"I cry because I'm sad. And when you're sad, you cry..." These were the first spontaneous and moving words in a 17-year-old boy's speech to Bobo, his grandfather, at his funeral a few months ago. The words touched me and stayed with me, as did the feeling of connection and respect they generated in me.
Over the past few weeks I’ve wondered why these words resonated with me so deeply. And the answer is ultimately simple. It was not the words that were strong; rather, it was the authentic sharing of an intimate experience. A moment of balance between listening to oneself and sharing with others, as if there were no longer any separation.
I often meet business leaders whose intention is to improve team commitment and facilitate transformation. They ask themselves with sincerity what message to convey or what process to improve. Often, however, the question to ask is simpler and unfortunately less comfortable: Do I want to engage in a sincere and vulnerable relationship with my professional entourage? If so, how can authenticity be relearned, and vulnerability tolerated?

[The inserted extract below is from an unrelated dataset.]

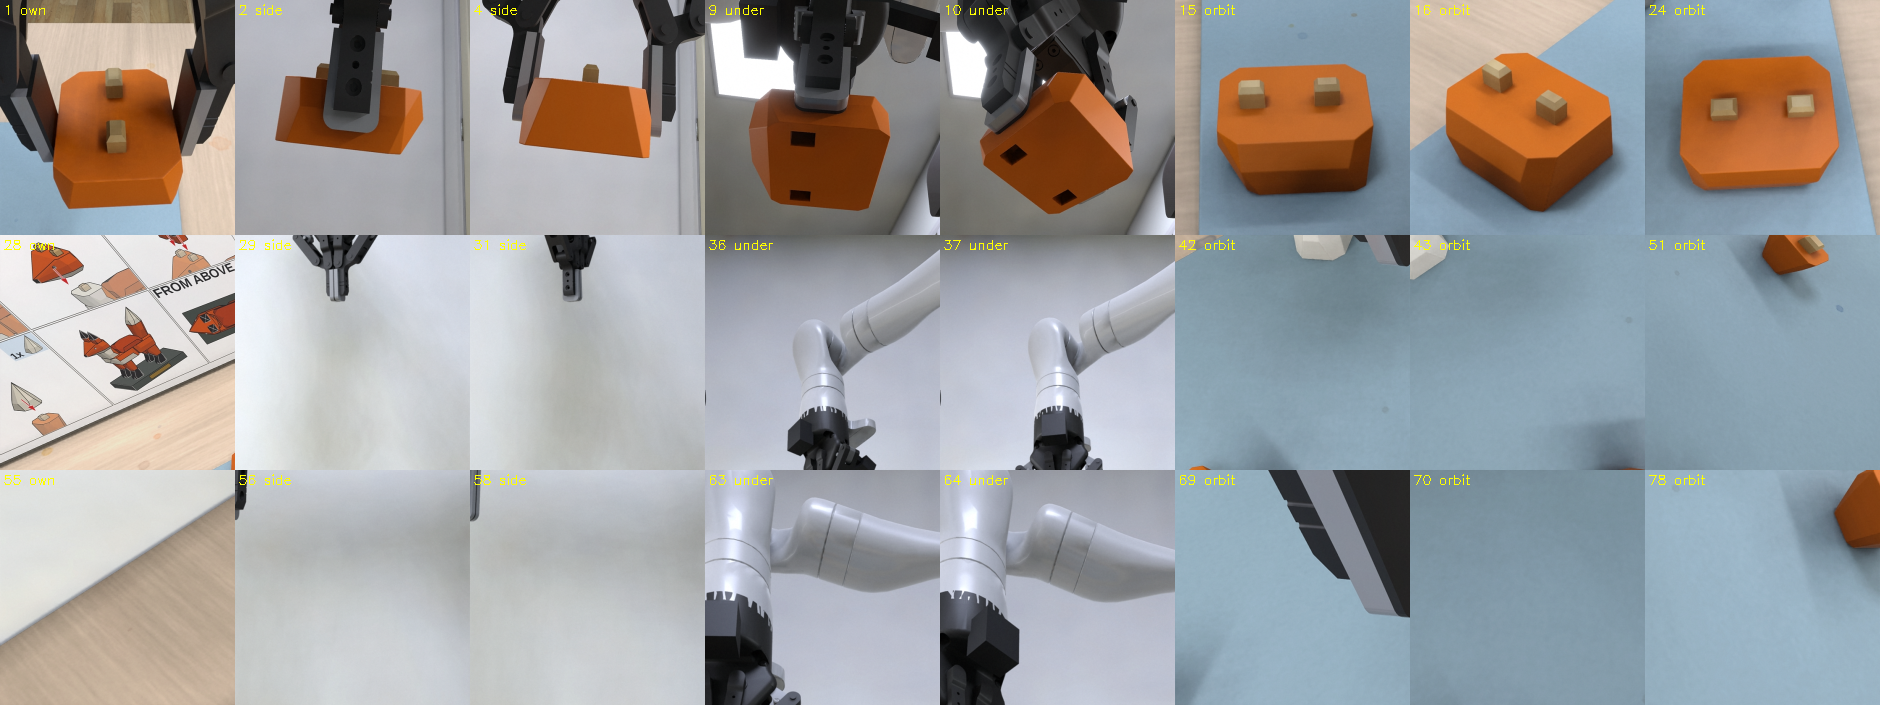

For a conceptual and scientific approach to vulnerability, I strongly recommend Brené Brown's video The power of vulnerability or Emma Seppalla's article in the Harvard Business Review What bosses gain in being vulnerable. But finally, what is the point of knowing that vulnerability helps to engage teams if, under pressure, our physical automatisms systematically lead us to more secure interactions?
With concrete self-observation practices focused on their experience “in the moment”, many leaders realize that they hold their breath or clench their jaws before they start an executive committee. Unconscious and disturbed by physical discomfort, they forget their intention to be authentic and connected, and return to their automatisms. They disconnect from their teams and regain control, which has a direct impact on the relationship of trust and, indirectly, on the performance of their organization.
It is often the physical experience of vulnerability that makes it unbearable, whether it is holding one’s breath, tension in the jaw, or a knot in the stomach. And it is by learning first to tolerate this physical experience that a sincere connection becomes possible. Then, like a top-level athlete, it will be necessary to engage in personal practices that will make authentic behaviours more easily accessible at a time when the need to connect will only be equalled by the feeling of vulnerability.
Such practices, often identified through coaching, will vary from person to person and will be aiming at aligning mind and body towards authentic behaviours even under pressure.
This so-called somatic approach to executive leadership development is still new in Europe and already well-developed in some other parts of the world. It suggests that, to improve a leader's individual performance, they must first increase awareness of their physical sensations, emotions and thoughts, and then engage in pragmatic practices that will anchor a new and more powerful behaviour.
“This approach is now considered by many scientists as the most direct way for leaders to access the level of exemplarity required by today's economic, environmental, and societal challenges.
And in everyday life, such authenticity can have major ramifications as well. After all, it enabled the teen at the funeral to pay tribute to his grandfather in the most powerful way, and his message has stayed with me ever since.